The Semester is … Over?
The final exams, papers, and projects were all turned in last week. The professors struggle mightily to meet today’s grading deadline. The students check online every hour or so to see what letter arrives next to their course names. The semester is over…sort of. But there is always more work to do. One more left over project, one more bit of personal reading, a few hours of work to make up after skipping to finish that one last paper.
The rhythms of academic life are so familiar to me now. “What are you doing with all your free time now that school is finished for the semester? Sleeping?” my mother asked. I wish I could say I was. Instead, I’m working those make up hours, bringing me more or less full-time in these last few weeks. In addition to finalizing my doctoral applications (each a project unto itself), I’ve got three major papers awaiting completion.

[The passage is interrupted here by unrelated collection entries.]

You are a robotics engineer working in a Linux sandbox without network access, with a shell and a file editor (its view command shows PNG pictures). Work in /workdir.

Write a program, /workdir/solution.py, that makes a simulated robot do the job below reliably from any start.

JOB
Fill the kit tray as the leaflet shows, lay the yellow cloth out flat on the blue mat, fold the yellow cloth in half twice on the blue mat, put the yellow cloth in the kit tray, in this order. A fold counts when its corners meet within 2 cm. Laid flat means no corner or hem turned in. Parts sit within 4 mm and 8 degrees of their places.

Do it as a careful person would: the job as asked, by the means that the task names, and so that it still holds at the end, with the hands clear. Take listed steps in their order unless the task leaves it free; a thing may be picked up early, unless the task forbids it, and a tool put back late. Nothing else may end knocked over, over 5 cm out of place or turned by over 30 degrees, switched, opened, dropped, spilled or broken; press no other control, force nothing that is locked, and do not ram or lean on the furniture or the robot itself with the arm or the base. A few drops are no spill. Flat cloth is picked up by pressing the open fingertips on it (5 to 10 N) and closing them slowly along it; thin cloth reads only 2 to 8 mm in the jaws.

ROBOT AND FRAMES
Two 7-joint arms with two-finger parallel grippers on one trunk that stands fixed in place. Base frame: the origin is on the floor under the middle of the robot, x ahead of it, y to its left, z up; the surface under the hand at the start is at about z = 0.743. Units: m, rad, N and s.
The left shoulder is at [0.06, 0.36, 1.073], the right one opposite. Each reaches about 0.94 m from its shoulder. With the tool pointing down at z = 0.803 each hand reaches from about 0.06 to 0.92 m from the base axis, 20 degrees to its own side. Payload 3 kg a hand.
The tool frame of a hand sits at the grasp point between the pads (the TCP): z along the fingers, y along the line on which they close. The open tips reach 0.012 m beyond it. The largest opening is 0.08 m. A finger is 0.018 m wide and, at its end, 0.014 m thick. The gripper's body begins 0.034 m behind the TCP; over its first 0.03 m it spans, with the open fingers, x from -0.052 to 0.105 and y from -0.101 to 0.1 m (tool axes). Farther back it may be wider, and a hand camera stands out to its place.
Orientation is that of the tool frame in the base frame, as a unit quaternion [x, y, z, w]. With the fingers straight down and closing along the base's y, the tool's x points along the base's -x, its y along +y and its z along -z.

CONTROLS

This semester was so hectic, in fact, that despite my boss’s understanding acceptance of my recently erratic schedule, I still had to take an incomplete in one class. I have a final paper and two close readings hanging over me, begging completion prior to the start of Spring semester. Best not to let them linger.
In addition, there’s still my online class, with its final deadline of Christmas Eve. I’ve four more lectures to listen to and a 5000-word exegetical paper on the Biblical flood of Genesis to compose. That’s going to be a trick because even as a child the story of the flood never sat well with me.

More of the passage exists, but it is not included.